This is still visionary so take it for what it's worth. People are more familiar with MAILDIR and MBOX because they are files. You can read them with VI and PICO and FGREP and all the stuff that we are familiar with. MySQL is also easy but might require new tools and some learning. Once you become familiar with it them everything is just as easy.

One could expoir and import to and from maildir and mbox, so that doesn't go away.

With MySQL there are a lot of problems that go away. MySQL is a magic port that does everything for you. It doesn't care about what filesystem you're using, what OS you are running, what kinds of file locks or NFS mounts, or if you're using Reiser for maildir speed or if you have enough inodes. All that stuff goes away.

MBOX and MAILDIR have no indexing. You can add indexes externally but there are no standards for that. With MySQL you can index anything and everything. You can add fields to the message, any fiels, as many as you want, and they too can be keys and indexes. With maildir and mbox you can't really do that.

With MySQL you can access the data with any MySQL application. And the access is consistent no matter what programming language you use, what OS you use, anything. It's all SQL. So if you want a web interface you just write a PHP app.

Spamassassin for example has migrated from GB files to MySQL for the AWL and bayes and we all can see how this has improved performance and ease of implementation. Before SQL having 5 servers sharing the same bayes is difficult. With SQL it's trivial. The SQL does it all for you. They do the magic so you don't have to.

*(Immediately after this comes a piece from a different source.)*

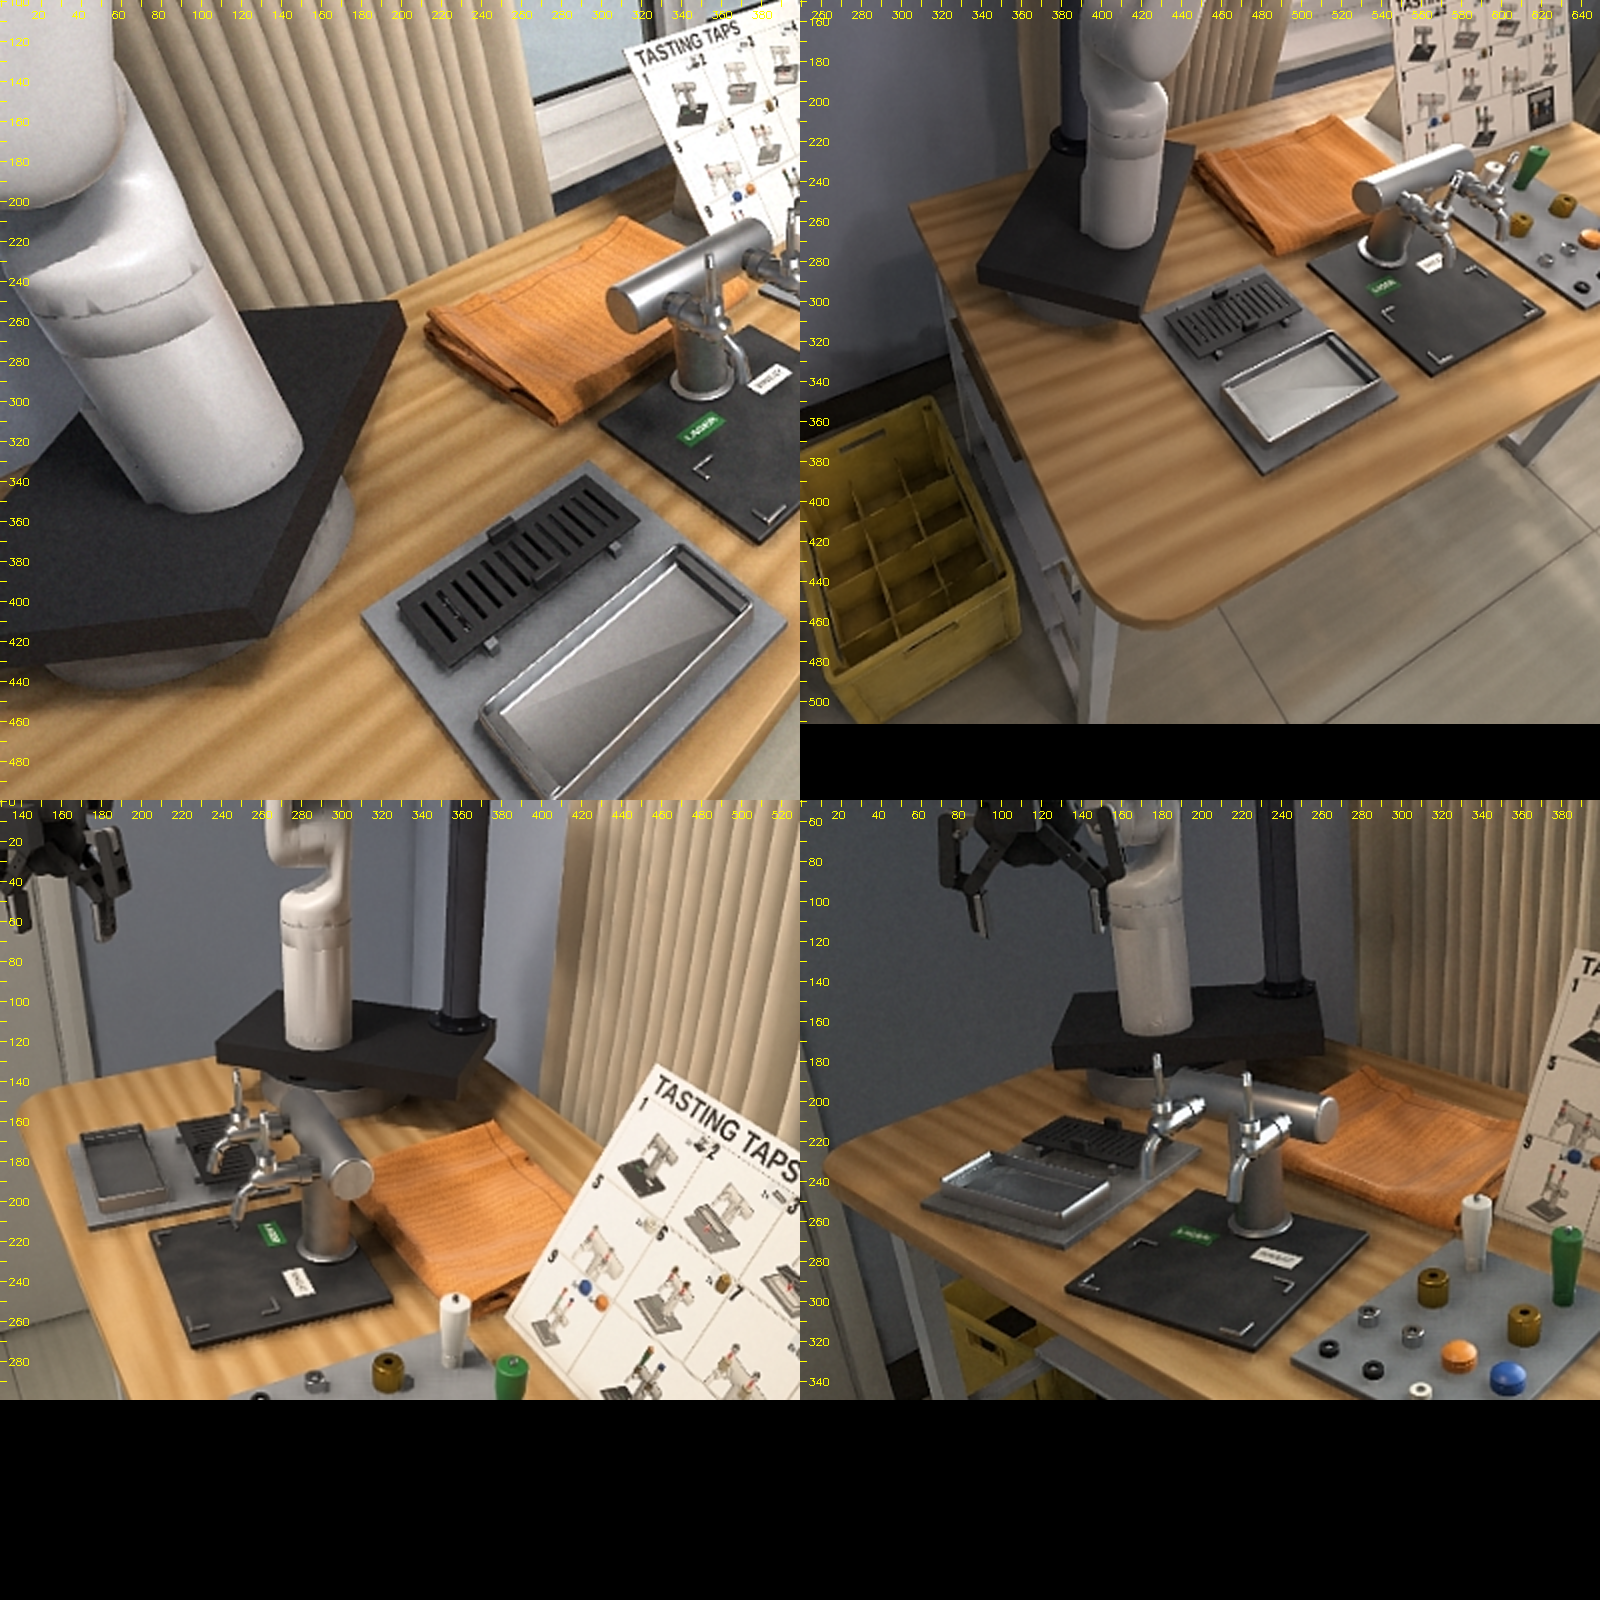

The indexing is a real key feature. If I have a key based on the sending host or index all the received lines, I could delete all messages that had an IP in any received line almost instantly. I can do it thousands of times faster than mbox or maildir because it's indexed. Indexing gives you incredible power and the SQL engine does all that for you. That SA and the IMAP and the MTA and the Web GUI - everything - all taking to a standard database - all integrated - all comnpatible.

So - like I said - this is visionary stuff. Think SQL - think outside the box.